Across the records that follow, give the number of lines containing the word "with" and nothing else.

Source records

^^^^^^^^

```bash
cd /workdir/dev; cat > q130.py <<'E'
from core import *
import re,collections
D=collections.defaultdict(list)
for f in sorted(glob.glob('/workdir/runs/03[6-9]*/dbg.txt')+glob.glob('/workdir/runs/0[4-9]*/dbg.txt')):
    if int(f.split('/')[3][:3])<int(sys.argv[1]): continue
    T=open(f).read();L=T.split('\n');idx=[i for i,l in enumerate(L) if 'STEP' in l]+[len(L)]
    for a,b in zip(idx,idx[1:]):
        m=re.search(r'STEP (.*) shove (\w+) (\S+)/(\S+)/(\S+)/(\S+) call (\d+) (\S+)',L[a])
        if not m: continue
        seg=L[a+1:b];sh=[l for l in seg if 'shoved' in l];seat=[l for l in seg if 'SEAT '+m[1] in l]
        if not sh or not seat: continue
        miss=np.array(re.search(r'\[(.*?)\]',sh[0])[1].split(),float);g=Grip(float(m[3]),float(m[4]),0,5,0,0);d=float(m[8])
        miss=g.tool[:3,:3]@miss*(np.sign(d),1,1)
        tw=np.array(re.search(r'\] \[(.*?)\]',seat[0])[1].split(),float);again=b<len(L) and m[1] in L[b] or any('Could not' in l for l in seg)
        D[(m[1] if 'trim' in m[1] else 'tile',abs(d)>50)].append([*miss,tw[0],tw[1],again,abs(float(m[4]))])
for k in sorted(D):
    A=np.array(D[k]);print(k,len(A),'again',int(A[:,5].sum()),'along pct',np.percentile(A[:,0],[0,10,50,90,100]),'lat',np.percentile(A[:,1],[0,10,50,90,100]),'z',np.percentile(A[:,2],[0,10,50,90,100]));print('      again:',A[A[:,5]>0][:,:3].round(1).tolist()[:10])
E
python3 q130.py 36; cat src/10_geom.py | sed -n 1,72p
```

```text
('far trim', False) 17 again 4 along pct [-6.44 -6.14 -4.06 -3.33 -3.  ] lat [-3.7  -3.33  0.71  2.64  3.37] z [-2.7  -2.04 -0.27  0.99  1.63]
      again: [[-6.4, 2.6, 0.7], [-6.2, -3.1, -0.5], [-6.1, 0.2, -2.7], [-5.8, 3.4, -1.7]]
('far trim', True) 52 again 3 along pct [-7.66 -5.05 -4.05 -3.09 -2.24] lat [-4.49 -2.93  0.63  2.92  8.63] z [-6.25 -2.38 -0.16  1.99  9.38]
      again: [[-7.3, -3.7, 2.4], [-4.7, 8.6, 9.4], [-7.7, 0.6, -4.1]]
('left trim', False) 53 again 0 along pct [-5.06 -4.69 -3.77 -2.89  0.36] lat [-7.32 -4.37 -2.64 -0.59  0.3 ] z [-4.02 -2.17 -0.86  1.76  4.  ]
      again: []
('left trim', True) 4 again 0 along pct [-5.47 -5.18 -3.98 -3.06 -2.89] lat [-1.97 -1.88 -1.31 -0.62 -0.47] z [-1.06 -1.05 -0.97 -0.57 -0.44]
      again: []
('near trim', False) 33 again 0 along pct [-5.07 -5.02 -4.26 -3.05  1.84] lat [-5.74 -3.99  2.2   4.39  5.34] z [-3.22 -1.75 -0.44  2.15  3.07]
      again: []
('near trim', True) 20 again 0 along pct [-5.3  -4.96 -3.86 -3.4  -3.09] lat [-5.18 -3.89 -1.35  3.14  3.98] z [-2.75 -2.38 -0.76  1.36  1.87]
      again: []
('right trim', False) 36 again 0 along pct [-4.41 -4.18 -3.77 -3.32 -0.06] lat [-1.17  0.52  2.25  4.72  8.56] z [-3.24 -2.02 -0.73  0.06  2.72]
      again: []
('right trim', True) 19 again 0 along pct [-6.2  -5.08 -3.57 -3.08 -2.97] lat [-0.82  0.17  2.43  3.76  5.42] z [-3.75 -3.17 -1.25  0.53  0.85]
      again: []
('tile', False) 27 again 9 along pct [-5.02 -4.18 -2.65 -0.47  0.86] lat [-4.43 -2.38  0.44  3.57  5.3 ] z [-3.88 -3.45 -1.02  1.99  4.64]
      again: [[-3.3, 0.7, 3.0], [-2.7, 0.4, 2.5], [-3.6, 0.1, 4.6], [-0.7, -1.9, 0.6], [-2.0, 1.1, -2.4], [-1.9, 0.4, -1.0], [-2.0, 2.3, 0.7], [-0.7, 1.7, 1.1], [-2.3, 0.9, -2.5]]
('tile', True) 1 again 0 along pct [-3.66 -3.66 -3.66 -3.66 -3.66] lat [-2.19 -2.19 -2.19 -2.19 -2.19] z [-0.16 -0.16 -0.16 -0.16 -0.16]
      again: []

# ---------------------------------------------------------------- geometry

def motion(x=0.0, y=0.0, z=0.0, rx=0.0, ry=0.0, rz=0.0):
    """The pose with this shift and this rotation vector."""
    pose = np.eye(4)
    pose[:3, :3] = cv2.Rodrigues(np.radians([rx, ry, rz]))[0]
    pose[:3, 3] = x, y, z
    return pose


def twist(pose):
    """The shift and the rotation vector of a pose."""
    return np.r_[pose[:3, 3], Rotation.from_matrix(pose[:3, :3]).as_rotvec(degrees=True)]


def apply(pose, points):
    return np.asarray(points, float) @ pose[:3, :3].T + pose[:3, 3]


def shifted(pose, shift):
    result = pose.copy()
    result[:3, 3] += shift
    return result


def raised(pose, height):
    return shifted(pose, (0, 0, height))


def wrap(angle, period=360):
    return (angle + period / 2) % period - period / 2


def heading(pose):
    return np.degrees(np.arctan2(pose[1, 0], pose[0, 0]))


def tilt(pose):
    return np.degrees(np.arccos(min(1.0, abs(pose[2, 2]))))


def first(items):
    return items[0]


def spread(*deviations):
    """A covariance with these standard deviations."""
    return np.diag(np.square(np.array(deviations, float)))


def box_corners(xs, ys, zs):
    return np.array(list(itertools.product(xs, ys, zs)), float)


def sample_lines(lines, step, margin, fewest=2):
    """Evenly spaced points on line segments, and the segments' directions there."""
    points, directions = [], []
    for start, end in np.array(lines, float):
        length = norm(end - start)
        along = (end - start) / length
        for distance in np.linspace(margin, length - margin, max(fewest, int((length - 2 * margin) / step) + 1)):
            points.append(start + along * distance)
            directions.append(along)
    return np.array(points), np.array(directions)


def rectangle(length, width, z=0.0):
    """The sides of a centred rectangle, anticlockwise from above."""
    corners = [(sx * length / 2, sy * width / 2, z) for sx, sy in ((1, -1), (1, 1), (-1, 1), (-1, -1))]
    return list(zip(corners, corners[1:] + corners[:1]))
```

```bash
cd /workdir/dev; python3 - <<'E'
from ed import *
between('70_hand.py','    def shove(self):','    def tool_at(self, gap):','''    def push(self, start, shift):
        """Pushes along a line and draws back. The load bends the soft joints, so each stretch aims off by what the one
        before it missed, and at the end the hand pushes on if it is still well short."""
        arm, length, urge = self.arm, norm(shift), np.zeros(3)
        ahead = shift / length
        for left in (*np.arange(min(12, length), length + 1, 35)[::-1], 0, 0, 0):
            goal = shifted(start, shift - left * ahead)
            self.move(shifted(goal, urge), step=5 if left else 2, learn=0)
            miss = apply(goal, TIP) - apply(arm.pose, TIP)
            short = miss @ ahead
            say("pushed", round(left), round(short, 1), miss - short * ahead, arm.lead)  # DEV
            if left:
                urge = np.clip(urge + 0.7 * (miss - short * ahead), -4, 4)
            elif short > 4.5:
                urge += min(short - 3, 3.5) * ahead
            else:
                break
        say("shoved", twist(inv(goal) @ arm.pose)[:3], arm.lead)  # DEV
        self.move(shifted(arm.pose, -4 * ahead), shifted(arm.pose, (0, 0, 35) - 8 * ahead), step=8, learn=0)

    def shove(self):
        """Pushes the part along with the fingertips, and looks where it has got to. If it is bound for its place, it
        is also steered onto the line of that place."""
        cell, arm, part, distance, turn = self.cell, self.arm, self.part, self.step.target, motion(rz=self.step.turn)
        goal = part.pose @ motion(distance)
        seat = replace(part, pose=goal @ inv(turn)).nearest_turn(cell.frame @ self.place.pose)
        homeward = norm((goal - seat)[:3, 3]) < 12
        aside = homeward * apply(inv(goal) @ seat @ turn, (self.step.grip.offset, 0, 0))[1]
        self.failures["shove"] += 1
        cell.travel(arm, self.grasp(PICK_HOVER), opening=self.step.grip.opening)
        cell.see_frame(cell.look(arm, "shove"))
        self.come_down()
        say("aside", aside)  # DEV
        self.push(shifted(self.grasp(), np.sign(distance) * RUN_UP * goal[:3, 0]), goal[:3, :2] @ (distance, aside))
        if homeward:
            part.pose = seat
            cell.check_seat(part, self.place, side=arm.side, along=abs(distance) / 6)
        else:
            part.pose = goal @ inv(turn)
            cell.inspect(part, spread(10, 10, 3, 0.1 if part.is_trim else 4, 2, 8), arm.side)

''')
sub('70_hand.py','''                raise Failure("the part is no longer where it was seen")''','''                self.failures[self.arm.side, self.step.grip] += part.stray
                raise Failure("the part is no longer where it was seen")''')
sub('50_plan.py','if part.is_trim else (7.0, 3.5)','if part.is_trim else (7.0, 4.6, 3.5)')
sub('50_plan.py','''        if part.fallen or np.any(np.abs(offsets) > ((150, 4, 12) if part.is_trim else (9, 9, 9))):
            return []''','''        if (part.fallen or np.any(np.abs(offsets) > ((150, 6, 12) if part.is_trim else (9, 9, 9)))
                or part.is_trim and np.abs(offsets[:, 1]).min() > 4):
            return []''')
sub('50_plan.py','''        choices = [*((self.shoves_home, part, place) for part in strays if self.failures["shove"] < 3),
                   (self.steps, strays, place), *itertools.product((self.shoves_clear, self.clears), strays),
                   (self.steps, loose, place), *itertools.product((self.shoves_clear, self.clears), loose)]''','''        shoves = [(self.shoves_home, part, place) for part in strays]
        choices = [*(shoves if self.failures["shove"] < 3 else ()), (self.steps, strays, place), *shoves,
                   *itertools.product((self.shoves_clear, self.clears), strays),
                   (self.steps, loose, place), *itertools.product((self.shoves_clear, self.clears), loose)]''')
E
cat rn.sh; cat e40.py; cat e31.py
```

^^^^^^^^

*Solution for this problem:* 3